PLN Lampung tambah titik SPKLU mempercepat transisi kendaraan listrik

Stasiun Pengisian Kendaraan Listrik Umum (SPKLU) pertama di Kota Bandarlampung. Bandarlampung, Rabu (1/12/2021) ANTARA/HO PLN UID Lampung.

Untuk mengisi daya sekitar 45 menit sampai satu jam, jadi sengaja kita pasang SPKLU di tempat strategis agar pengendara juga bisa beristirahat sejenak, ujarnya

Bandarlampung (ANTARA) - PLN Unit Induk Distribusi (UID) Lampung telah menambah jumlah titik Stasiun Pengisian Kendaraan Listrik Umum (SPKLU) guna mempercepat transisi penggunaan kendaraan listrik di Lampung.

"Penambahan titik SPKLU ini adalah langkah mendorong masyarakat untuk beralih dari menggunakan kendaraan berbahan bakar fosil ke kendaraan listrik yang lebih ramah lingkungan," ujar Senior Manager Niaga dan Manajemen Pelanggan PLN UID Lampung, Bagus H Abrianto di Bandarlampung, Rabu.

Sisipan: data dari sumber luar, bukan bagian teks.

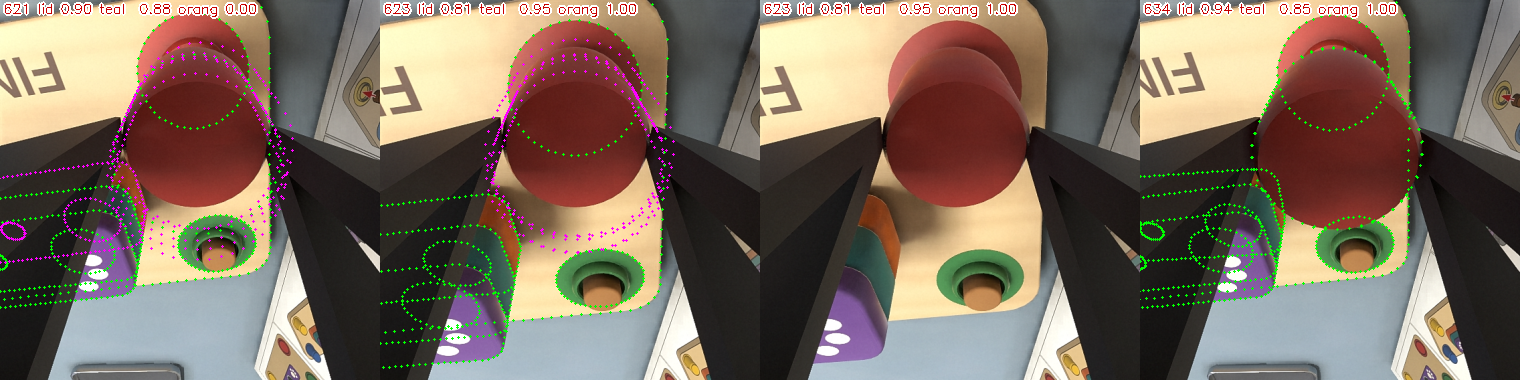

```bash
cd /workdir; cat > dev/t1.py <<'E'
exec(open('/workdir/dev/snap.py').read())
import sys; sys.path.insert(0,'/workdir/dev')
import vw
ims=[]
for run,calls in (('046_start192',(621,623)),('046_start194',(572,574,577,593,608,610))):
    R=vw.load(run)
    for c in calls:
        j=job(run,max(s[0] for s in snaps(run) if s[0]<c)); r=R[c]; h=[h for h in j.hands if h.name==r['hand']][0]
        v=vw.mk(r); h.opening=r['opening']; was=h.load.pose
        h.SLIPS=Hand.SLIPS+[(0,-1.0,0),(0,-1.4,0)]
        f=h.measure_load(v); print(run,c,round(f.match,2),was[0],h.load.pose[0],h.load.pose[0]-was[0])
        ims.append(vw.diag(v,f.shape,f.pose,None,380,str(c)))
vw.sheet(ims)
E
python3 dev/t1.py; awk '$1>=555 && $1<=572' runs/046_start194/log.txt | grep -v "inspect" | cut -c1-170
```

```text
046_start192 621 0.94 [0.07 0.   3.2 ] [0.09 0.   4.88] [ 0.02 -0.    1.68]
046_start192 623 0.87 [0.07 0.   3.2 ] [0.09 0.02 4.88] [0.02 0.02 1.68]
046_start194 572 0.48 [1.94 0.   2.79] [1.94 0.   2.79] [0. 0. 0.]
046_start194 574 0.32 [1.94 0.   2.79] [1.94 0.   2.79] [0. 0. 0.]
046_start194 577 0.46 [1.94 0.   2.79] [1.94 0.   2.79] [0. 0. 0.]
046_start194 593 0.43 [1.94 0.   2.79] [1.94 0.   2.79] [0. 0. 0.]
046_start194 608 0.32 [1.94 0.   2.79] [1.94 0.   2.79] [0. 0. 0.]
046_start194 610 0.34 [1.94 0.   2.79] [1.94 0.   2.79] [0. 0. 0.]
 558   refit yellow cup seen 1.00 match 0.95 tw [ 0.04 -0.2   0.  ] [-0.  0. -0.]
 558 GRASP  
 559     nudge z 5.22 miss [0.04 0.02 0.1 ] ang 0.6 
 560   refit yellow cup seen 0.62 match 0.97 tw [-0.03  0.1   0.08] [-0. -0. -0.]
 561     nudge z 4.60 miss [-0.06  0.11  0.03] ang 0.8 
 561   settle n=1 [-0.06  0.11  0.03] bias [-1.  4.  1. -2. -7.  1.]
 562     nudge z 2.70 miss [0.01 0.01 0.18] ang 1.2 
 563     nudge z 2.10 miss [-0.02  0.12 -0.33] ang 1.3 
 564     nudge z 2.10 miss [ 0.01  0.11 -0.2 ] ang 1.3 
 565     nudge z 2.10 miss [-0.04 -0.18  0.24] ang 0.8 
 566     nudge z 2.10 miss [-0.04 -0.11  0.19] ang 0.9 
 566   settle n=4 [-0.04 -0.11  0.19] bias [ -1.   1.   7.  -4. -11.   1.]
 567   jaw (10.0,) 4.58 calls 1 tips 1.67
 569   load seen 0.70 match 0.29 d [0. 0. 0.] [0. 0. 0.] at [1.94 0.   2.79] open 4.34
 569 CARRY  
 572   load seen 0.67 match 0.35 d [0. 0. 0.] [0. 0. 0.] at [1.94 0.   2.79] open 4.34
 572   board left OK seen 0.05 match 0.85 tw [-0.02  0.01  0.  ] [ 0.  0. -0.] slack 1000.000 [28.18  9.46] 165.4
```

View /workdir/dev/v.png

Ia mengatakan, saat ini di Lampung tercatat ada dua SPKLU yang dapat digunakan oleh masyarakat untuk mengisi daya kendaraan listriknya.

"Satu titik SPKLU yang baru berlokasi Kota Bandarlampung, dan satu titik yang sudah terpasang terlebih dahulu berada di rest area KM 20B Tol Trans Sumatera, ini agar mempermudah pengguna kendaraan listrik," katanya.

Baca juga: Kemenko Kemaritiman resmikan SPKLU pertama di Lampung

Menurutnya, direncanakan pada Desember ini akan ada penambahan satu titik SPKLU di rest area Tol Trans Sumatera KM 49A.

"Setelah sebelumnya SPKLU pertama di rest area Tol Trans Sumatera KM 20B dioperasikan pada tahun lalu, dan pekan kedua bulan ini akan ditambah lagi satu. Sengaja memilih area ini agar masyarakat dapat beristirahat sejenak saat mengisi daya kendaraan," ucapnya.

Dia melanjutkan, dalam sekali mengisi daya kendaraan listrik diperlukan waktu selama 45 menit hingga satu jam. Kendaraan listrik tersebut menjadi salah satu solusi mengurangi emisi karbon serta polusi udara.

"Untuk mengisi daya sekitar 45 menit sampai satu jam, jadi sengaja kita pasang SPKLU di tempat strategis agar pengendara juga bisa beristirahat sejenak," ujarnya.

Ia menjelaskan, dalam satu SPKLU membutuhkan daya sebesar 27 kilowatt atau setara 32.000 volt amper. Dan biaya pengisiannya pun lebih murah dibandingkan dengan bahan bakar fosil.

"Ini memang lebih murah daripada bahan bakar fosil, untuk animo masyarakat menggunakan kendaraan listrik lebih banyak yang kendaraan roda dua, tetapi kita akan persiapkan semua infrastruktur kendaraan listrik sejak dini," katanya.